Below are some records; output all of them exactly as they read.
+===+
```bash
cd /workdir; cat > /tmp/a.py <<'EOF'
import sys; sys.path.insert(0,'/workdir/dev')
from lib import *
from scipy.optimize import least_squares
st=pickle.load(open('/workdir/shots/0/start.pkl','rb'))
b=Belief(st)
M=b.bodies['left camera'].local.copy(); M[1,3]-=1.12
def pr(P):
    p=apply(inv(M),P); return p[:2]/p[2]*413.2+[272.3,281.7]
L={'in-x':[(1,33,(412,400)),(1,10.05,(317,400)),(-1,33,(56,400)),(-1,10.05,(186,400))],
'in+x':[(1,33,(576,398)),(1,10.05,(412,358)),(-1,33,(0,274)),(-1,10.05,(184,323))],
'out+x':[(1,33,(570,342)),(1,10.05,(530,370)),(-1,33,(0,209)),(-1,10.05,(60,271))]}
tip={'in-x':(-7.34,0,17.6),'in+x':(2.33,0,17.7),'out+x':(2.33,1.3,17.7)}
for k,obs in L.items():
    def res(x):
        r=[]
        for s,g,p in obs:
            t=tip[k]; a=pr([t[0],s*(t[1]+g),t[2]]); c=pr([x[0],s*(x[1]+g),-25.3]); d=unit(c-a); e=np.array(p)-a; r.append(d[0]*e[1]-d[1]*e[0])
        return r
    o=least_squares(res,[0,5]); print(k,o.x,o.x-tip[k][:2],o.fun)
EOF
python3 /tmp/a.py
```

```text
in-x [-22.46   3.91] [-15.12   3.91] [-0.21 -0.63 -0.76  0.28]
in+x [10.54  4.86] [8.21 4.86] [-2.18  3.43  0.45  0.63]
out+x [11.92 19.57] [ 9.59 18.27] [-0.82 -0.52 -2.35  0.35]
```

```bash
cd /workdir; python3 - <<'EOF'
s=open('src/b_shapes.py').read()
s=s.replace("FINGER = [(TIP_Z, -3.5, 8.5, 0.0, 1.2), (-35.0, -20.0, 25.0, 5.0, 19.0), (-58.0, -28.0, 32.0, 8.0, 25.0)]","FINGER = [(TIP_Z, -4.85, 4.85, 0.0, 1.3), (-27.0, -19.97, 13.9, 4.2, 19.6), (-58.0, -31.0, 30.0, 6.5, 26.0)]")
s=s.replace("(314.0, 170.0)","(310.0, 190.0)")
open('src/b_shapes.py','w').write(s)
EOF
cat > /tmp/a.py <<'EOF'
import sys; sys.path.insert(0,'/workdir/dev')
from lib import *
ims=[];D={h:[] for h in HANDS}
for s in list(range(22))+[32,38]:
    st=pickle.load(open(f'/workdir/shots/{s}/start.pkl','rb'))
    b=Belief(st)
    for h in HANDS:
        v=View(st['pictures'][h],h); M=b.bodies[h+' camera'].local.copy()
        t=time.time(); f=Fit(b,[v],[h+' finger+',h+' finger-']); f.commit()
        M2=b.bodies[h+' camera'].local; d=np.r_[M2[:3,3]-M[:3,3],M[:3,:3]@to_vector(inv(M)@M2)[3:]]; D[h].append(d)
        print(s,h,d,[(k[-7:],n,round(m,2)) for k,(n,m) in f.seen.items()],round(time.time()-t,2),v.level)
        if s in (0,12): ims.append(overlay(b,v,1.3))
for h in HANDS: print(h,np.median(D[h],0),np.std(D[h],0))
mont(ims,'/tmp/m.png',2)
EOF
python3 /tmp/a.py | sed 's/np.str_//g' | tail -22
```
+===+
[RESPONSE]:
```bash
cd /workdir; cat > /tmp/a.py <<'EOF'
import sys; sys.path.insert(0,'/workdir/dev')
from lib import *
from scipy.optimize import least_squares
st=pickle.load(open('/workdir/shots/0/start.pkl','rb'))
b=Belief(st)
M=b.bodies['left camera'].local.copy(); M[1,3]-=1.12
def pr(P):
    p=apply(inv(M),P); return p[:2]/p[2]*413.2+[272.3,281.7]
L={'in-x':[(1,33,(412,400)),(1,10.05,(317,400)),(-1,33,(56,400)),(-1,10.05,(186,400))],
'in+x':[(1,33,(576,398)),(1,10.05,(412,358)),(-1,33,(0,274)),(-1,10.05,(184,323))],
'out+x':[(1,33,(570,342)),(1,10.05,(530,370)),(-1,33,(0,209)),(-1,10.05,(60,271))]}
tip={'in-x':(-7.34,0,17.6),'in+x':(2.33,0,17.7),'out+x':(2.33,1.3,17.7)}
for k,obs in L.items():
    def res(x):
        r=[]
        for s,g,p in obs:
            t=tip[k]; a=pr([t[0],s*(t[1]+g),t[2]]); c=pr([x[0],s*(x[1]+g),-25.3]); d=unit(c-a); e=np.array(p)-a; r.append(d[0]*e[1]-d[1]*e[0])
        return r
    o=least_squares(res,[0,5]); print(k,o.x,o.x-tip[k][:2],o.fun)
EOF
python3 /tmp/a.py
```

```text
in-x [-22.46   3.91] [-15.12   3.91] [-0.21 -0.63 -0.76  0.28]
in+x [10.54  4.86] [8.21 4.86] [-2.18  3.43  0.45  0.63]
out+x [11.92 19.57] [ 9.59 18.27] [-0.82 -0.52 -2.35  0.35]
```

```bash
cd /workdir; python3 - <<'EOF'
s=open('src/b_shapes.py').read()
s=s.replace("FINGER = [(TIP_Z, -3.5, 8.5, 0.0, 1.2), (-35.0, -20.0, 25.0, 5.0, 19.0), (-58.0, -28.0, 32.0, 8.0, 25.0)]","FINGER = [(TIP_Z, -4.85, 4.85, 0.0, 1.3), (-27.0, -19.97, 13.9, 4.2, 19.6), (-58.0, -31.0, 30.0, 6.5, 26.0)]")
s=s.replace("(314.0, 170.0)","(310.0, 190.0)")
open('src/b_shapes.py','w').write(s)
EOF
cat > /tmp/a.py <<'EOF'
import sys; sys.path.insert(0,'/workdir/dev')
from lib import *
ims=[];D={h:[] for h in HANDS}
for s in list(range(22))+[32,38]:
    st=pickle.load(open(f'/workdir/shots/{s}/start.pkl','rb'))
    b=Belief(st)
    for h in HANDS:
        v=View(st['pictures'][h],h); M=b.bodies[h+' camera'].local.copy()
        t=time.time(); f=Fit(b,[v],[h+' finger+',h+' finger-']); f.commit()
        M2=b.bodies[h+' camera'].local; d=np.r_[M2[:3,3]-M[:3,3],M[:3,:3]@to_vector(inv(M)@M2)[3:]]; D[h].append(d)
        print(s,h,d,[(k[-7:],n,round(m,2)) for k,(n,m) in f.seen.items()],round(time.time()-t,2),v.level)
        if s in (0,12): ims.append(overlay(b,v,1.3))
for h in HANDS: print(h,np.median(D[h],0),np.std(D[h],0))
mont(ims,'/tmp/m.png',2)
EOF
python3 /tmp/a.py | sed 's/np.str_//g' | tail -22
```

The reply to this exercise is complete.